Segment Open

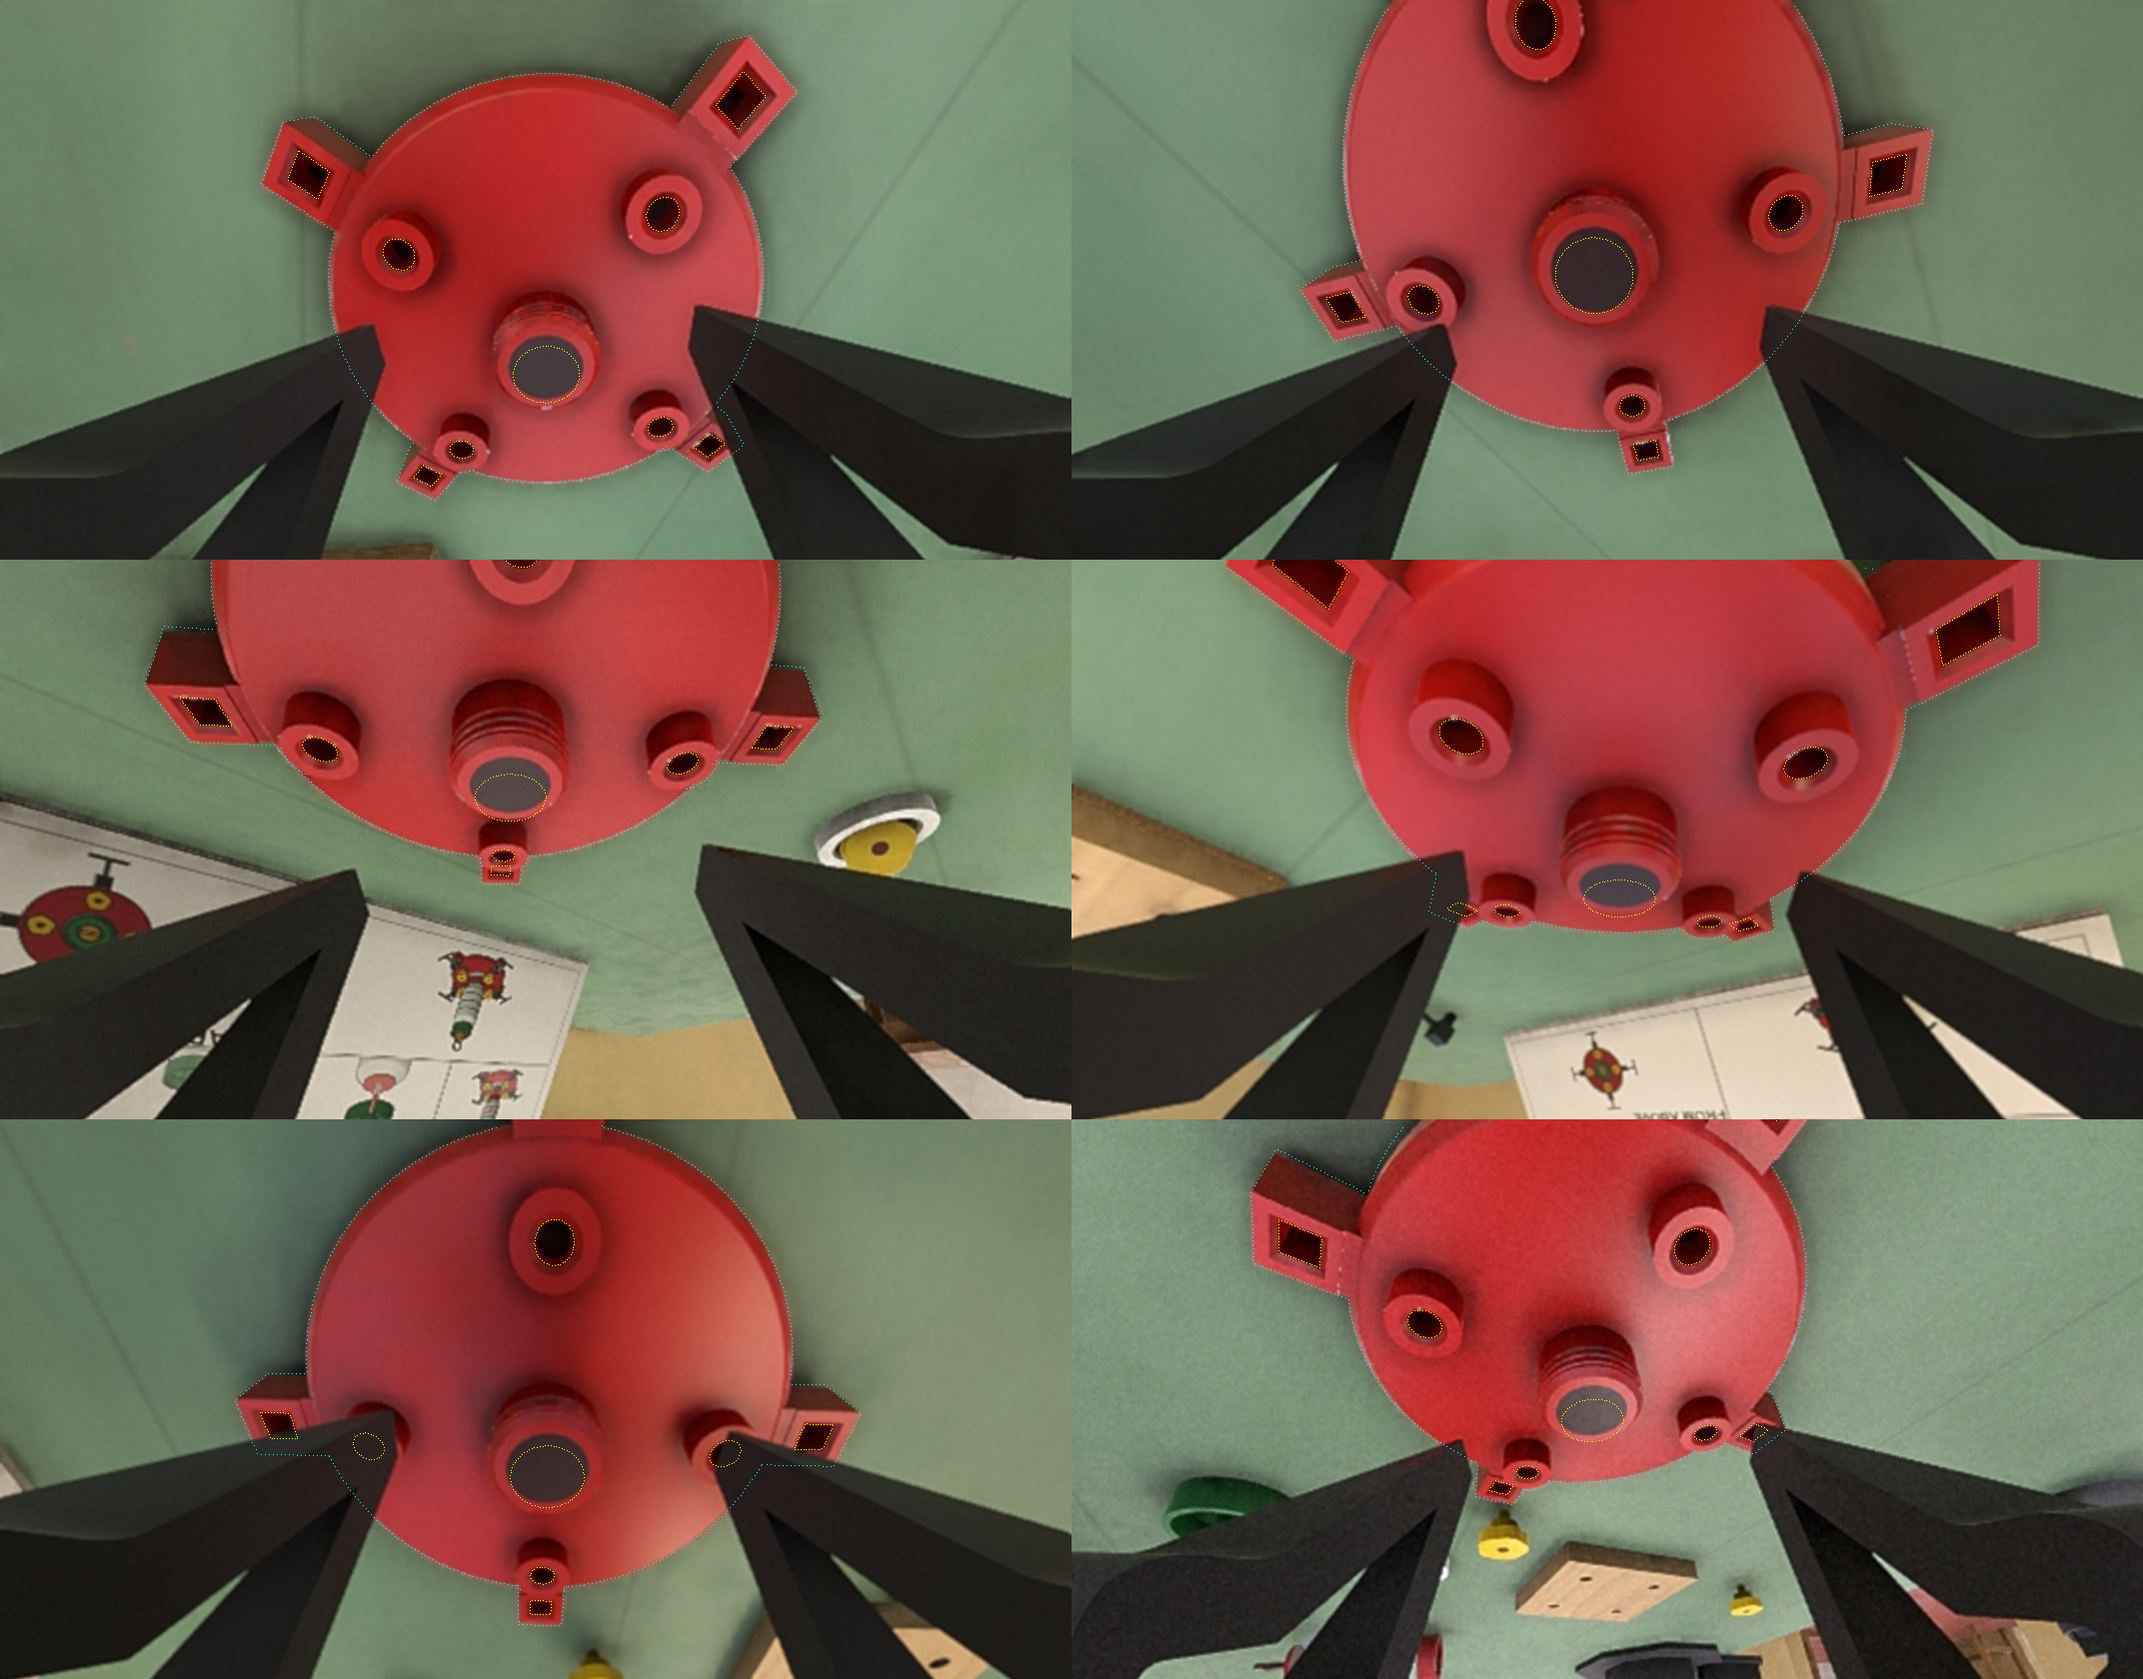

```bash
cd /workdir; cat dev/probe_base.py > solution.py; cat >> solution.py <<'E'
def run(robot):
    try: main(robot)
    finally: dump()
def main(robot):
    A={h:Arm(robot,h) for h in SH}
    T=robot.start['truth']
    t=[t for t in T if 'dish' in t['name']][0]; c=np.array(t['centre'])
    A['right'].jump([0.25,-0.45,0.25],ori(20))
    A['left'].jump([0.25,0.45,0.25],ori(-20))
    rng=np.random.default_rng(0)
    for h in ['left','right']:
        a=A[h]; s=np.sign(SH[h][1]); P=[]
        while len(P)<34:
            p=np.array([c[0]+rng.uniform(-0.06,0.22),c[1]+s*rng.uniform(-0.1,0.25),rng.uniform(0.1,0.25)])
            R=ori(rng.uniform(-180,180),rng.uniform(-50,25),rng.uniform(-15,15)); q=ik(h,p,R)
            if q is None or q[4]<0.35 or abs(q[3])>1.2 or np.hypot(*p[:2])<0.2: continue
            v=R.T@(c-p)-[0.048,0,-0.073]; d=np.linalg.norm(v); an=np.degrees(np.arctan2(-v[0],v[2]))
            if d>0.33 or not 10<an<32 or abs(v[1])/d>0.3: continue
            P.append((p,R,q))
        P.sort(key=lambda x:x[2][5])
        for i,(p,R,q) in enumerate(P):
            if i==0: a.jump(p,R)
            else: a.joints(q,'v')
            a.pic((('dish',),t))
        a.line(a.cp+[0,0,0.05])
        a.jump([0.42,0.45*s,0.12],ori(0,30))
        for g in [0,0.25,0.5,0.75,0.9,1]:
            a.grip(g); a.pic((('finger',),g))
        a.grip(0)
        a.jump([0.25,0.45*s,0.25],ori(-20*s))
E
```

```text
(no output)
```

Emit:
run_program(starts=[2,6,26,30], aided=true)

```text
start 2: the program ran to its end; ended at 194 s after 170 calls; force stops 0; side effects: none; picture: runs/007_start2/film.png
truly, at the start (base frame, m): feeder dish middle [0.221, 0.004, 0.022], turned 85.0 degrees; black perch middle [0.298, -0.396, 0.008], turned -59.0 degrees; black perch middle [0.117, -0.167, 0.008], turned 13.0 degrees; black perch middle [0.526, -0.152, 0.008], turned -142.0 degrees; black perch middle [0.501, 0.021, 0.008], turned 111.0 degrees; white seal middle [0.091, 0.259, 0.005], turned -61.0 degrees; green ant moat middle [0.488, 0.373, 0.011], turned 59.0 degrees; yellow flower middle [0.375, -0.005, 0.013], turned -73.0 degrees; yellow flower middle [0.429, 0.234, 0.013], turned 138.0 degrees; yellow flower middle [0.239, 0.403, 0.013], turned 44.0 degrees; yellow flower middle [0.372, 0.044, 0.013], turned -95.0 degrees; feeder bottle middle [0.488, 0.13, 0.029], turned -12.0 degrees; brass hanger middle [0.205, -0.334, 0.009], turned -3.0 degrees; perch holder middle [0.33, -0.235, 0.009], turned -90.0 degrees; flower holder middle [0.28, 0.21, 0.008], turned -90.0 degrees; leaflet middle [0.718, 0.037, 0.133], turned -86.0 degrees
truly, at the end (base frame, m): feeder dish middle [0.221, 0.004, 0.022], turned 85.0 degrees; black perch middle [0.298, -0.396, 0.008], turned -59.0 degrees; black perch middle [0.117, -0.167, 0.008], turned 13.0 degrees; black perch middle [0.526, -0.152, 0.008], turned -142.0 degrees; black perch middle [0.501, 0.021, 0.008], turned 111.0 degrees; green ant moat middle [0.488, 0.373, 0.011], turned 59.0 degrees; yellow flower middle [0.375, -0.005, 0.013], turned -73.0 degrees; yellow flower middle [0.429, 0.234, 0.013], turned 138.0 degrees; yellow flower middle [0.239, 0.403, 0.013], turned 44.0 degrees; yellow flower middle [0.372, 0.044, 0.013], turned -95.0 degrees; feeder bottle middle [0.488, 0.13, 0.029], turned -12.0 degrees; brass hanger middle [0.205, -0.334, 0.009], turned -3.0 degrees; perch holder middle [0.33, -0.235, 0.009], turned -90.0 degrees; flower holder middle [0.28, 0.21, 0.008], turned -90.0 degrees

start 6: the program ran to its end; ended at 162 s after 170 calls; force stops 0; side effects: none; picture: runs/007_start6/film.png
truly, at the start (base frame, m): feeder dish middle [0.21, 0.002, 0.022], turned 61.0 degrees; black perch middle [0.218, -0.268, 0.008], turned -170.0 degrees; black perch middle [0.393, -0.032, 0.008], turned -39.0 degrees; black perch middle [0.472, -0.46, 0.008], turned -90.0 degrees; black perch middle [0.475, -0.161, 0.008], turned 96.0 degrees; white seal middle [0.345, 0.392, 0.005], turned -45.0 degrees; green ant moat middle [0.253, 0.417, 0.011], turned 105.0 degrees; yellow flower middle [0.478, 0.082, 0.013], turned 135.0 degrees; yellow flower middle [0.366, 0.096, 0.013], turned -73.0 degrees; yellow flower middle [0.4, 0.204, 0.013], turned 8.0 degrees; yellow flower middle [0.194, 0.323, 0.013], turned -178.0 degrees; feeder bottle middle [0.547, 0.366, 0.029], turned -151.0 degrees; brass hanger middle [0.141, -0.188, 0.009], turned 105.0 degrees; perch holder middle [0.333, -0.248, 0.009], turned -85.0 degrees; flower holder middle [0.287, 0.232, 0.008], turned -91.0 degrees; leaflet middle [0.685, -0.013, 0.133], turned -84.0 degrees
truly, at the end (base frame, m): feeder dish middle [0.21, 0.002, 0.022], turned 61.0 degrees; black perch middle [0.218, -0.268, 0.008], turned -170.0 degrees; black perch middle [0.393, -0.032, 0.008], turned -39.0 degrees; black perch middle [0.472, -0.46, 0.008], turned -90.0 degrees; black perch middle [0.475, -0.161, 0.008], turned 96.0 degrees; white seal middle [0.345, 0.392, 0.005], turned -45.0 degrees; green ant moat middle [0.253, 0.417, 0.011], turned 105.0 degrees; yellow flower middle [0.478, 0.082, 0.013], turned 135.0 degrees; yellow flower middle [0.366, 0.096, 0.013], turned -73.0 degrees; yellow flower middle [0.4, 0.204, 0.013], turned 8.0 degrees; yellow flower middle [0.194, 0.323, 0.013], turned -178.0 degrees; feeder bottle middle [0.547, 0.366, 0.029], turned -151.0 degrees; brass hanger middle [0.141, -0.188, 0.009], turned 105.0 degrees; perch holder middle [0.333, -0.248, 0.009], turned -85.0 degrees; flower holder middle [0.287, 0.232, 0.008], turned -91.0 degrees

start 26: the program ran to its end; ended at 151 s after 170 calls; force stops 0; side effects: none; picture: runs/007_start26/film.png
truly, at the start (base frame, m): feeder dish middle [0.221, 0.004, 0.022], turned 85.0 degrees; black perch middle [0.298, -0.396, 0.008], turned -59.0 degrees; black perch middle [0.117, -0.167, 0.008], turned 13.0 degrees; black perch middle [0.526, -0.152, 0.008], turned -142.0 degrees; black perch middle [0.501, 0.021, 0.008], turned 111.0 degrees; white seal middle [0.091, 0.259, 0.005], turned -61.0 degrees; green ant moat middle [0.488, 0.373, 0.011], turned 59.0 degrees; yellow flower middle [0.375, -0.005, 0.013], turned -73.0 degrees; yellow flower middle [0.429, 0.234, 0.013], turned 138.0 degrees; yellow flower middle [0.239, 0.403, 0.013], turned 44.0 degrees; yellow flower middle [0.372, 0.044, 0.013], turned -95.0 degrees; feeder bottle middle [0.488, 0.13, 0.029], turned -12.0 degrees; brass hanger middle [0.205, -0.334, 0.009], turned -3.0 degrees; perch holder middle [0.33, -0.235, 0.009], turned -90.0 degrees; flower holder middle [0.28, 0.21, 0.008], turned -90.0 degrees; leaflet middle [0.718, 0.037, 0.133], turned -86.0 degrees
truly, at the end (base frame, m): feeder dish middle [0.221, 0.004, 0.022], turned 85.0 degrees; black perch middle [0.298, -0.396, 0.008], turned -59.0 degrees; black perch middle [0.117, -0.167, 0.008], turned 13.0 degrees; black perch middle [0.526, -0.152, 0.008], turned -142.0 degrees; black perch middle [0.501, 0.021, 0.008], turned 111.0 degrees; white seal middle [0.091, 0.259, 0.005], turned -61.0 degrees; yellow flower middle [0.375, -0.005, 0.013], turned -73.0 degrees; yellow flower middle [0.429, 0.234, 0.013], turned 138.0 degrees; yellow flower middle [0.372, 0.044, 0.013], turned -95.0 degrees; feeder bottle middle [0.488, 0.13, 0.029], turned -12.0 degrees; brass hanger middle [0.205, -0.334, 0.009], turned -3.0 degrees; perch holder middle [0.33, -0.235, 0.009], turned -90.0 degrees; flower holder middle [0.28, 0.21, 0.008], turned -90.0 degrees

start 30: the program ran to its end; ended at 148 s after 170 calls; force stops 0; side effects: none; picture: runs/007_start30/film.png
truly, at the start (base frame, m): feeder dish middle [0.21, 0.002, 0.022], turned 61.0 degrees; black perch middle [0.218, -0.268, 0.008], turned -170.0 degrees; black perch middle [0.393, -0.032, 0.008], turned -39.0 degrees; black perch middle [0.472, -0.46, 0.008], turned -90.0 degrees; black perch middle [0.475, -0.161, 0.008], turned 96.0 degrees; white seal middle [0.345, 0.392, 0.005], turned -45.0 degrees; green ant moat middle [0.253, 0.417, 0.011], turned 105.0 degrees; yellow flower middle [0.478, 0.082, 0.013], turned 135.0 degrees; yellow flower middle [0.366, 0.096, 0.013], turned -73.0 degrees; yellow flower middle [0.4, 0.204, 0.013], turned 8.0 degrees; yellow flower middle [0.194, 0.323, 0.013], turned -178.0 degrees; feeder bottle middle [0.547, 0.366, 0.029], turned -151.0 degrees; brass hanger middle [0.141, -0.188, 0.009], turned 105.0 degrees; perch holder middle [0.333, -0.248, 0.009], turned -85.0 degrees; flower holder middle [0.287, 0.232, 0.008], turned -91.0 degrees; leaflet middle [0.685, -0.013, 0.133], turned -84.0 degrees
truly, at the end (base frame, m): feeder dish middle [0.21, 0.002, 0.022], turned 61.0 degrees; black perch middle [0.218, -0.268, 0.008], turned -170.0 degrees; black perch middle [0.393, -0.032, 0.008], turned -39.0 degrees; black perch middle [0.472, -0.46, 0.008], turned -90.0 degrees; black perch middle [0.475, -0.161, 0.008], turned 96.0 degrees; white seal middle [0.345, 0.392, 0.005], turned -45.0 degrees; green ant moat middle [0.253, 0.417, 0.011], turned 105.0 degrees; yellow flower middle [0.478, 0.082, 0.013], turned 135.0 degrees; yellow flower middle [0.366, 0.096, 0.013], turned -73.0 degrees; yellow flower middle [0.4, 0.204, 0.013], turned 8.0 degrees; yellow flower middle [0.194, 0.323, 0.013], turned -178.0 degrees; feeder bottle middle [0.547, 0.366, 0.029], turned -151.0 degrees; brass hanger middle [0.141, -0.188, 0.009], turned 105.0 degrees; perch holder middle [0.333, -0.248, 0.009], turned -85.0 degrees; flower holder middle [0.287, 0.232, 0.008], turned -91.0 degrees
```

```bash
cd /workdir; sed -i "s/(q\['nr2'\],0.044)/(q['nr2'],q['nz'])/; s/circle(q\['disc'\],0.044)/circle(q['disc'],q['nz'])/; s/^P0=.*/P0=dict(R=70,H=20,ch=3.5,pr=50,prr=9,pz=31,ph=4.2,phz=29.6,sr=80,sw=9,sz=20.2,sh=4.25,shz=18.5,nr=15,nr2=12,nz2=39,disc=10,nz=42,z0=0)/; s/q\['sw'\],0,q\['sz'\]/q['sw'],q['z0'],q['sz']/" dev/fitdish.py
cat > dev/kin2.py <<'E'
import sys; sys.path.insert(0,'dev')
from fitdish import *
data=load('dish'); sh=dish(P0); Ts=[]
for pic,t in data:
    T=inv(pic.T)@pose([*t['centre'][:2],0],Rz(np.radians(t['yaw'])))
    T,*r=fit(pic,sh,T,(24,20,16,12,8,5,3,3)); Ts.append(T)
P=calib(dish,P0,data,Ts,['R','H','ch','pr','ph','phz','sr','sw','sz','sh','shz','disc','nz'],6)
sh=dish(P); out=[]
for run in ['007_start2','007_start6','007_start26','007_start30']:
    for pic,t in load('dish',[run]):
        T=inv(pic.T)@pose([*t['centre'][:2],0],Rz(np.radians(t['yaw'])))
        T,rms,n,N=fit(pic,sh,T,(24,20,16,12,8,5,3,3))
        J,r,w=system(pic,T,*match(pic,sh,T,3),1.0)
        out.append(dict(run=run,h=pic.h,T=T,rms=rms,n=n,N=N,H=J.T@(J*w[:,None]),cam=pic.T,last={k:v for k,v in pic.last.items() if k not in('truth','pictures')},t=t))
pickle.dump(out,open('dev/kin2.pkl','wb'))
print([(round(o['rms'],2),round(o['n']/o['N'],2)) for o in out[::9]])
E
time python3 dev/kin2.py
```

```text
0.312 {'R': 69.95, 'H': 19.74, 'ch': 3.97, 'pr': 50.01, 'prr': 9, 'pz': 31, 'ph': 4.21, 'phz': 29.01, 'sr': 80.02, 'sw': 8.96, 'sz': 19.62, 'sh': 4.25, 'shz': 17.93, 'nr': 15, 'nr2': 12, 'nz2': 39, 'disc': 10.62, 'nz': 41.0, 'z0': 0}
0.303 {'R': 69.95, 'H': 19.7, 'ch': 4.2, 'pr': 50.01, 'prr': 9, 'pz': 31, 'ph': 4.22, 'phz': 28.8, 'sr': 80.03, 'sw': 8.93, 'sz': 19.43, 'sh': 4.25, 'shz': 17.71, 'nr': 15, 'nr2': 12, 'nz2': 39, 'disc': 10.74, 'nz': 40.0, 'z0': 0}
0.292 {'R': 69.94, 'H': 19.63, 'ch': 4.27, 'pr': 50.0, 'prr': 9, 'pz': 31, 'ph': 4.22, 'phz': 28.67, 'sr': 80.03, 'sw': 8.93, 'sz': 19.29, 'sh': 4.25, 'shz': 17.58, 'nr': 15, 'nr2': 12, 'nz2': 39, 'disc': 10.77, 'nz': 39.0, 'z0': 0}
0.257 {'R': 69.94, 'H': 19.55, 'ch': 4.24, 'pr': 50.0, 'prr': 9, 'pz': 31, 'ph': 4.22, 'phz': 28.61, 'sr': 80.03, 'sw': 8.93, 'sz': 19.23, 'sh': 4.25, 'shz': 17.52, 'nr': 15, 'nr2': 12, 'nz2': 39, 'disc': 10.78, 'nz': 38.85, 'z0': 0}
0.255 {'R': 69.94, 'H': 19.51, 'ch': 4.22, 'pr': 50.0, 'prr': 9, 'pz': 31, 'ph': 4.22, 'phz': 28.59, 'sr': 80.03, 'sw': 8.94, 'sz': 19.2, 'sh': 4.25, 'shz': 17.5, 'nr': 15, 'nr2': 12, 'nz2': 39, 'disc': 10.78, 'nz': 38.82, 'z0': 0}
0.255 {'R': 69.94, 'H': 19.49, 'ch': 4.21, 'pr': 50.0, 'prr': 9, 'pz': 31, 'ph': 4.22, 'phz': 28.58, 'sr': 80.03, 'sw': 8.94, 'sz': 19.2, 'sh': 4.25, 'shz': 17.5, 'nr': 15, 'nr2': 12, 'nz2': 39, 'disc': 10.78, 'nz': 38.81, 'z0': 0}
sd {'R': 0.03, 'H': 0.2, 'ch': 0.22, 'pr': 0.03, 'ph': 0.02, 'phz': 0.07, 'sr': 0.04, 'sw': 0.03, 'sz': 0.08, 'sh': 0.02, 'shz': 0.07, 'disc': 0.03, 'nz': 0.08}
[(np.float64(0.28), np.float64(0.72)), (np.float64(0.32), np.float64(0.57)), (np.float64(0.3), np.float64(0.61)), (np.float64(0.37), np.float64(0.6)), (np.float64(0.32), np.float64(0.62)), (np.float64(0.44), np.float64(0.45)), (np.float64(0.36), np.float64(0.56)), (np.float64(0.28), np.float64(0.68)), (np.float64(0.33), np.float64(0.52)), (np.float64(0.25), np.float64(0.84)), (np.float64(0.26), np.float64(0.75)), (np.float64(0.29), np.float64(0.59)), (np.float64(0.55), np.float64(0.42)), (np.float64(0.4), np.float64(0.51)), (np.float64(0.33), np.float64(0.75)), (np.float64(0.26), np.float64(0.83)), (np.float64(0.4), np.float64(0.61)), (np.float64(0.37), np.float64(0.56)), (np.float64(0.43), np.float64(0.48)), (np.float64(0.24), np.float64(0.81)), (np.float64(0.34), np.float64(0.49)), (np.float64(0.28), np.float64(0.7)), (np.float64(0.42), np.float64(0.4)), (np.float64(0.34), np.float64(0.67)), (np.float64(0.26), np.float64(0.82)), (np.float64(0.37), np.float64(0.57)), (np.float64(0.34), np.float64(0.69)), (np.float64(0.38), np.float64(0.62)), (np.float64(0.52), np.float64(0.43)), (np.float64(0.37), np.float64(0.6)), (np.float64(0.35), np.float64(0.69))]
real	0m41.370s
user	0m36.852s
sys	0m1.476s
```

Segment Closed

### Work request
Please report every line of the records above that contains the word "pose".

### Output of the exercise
    T=inv(pic.T)@pose([*t['centre'][:2],0],Rz(np.radians(t['yaw'])))
        T=inv(pic.T)@pose([*t['centre'][:2],0],Rz(np.radians(t['yaw'])))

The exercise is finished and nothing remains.